Under the erroneously simplistic impression that national service will bridge racial divisions, Malaysia is now implementing a system of mandatory national service. The system is not a draft, since those who are called up will not engage in military training or be deployed overseas. Rather, the system is more like a bizarre marriage of boot camp and an Outward Bound course; this year, 85,000 eighteen-year-olds will undergo three months of training, which will include physical exercise, community service, and what the BBC ominously calls “lessons in nation-building.”
  
The official national service website eerily juxtaposes an image of uniformed and bereted young men engaging in physical training next to a photo of a young woman happily feeding tea and cakes to the elderly. This, apparently, is the face of tomorrow’s happily racially integrated Malaysia.

An article in today’s The Star, a Malaysian newspaper, was cautiously and diplomatically optimistic about the program.

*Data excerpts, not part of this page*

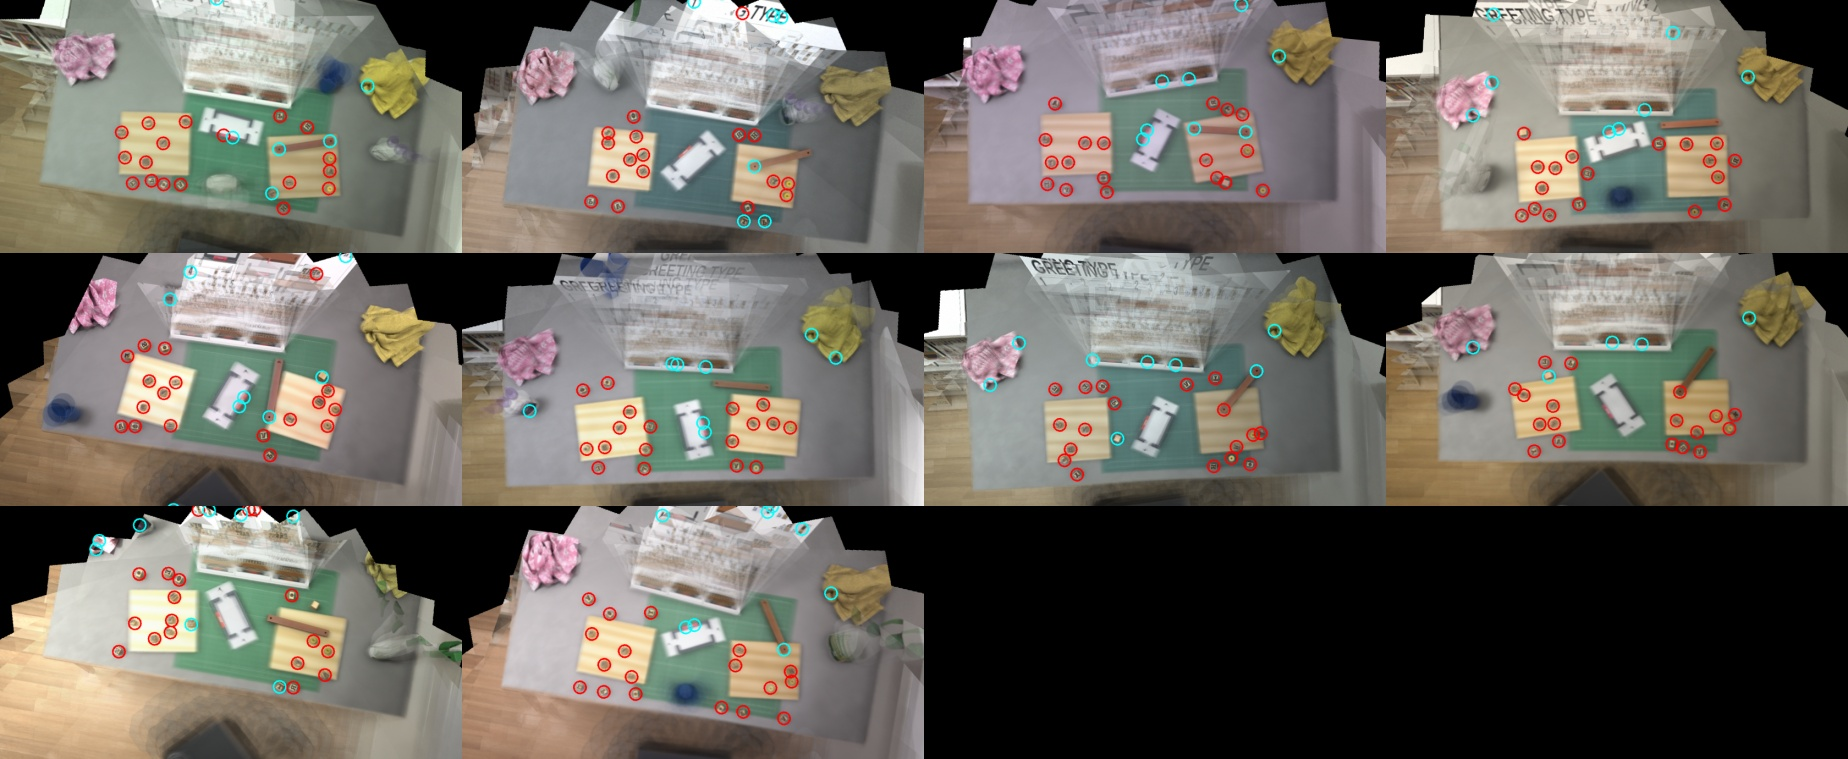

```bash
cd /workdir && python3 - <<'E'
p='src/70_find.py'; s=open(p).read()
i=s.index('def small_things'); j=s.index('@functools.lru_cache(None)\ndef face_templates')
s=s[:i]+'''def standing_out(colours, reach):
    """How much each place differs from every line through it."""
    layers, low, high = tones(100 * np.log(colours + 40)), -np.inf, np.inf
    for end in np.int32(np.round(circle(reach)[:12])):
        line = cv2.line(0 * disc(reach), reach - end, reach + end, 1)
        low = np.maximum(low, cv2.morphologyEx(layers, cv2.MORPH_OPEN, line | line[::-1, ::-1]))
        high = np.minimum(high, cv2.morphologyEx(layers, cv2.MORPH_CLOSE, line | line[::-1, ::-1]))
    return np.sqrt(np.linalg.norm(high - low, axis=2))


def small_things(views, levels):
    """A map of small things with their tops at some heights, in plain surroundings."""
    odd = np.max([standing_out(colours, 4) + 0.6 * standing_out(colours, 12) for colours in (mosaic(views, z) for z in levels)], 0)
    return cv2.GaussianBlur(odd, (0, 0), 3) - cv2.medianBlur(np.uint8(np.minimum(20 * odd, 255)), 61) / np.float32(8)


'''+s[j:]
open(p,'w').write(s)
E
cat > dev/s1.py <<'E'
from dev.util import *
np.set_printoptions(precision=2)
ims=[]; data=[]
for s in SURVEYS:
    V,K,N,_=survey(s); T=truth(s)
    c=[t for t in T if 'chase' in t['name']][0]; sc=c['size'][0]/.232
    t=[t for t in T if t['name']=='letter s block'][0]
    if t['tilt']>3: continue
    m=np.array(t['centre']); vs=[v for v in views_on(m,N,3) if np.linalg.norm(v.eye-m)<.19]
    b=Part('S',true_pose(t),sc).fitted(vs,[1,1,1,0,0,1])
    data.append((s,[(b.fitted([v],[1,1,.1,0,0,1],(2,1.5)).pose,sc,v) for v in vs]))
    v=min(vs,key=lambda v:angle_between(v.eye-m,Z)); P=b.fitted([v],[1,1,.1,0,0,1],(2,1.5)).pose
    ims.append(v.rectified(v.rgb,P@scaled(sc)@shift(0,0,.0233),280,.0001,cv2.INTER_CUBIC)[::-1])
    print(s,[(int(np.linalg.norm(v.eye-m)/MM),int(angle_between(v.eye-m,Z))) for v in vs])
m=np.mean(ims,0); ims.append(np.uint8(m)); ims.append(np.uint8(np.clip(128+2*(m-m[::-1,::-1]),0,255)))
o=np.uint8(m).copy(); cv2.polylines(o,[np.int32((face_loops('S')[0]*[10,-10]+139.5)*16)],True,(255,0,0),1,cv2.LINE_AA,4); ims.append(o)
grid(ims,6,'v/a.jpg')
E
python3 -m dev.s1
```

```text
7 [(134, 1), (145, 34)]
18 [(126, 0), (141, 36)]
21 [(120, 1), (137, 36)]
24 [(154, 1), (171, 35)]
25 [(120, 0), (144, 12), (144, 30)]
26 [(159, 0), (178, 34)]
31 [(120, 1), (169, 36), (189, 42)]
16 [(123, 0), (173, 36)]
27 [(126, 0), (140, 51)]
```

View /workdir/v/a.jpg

The BBC, however, offers a more insightful analysis of the situation. The BBC notes that there are serious rifts that fall along racial lines between the nation’s Malay, Chinese, Indian and tribal communities, and that these racial and ethnic divisions are reinforced by race-based economic policies. The new system of national service will do nothing to speak to these race-based policies and the resultant atmosphere of tension and racial inequality.  

While it may be the case that the droves of teenagers corralled together during their national service will foster friendships that cross racial divides, the fact will remain that race-based economic policies still will be firmly in place when these teenagers return from their three-month hiatus from quotidian life. National service may foster personal relationships that are blind to race and ethnicity, but the government will continue to operate with an eye to racial differences.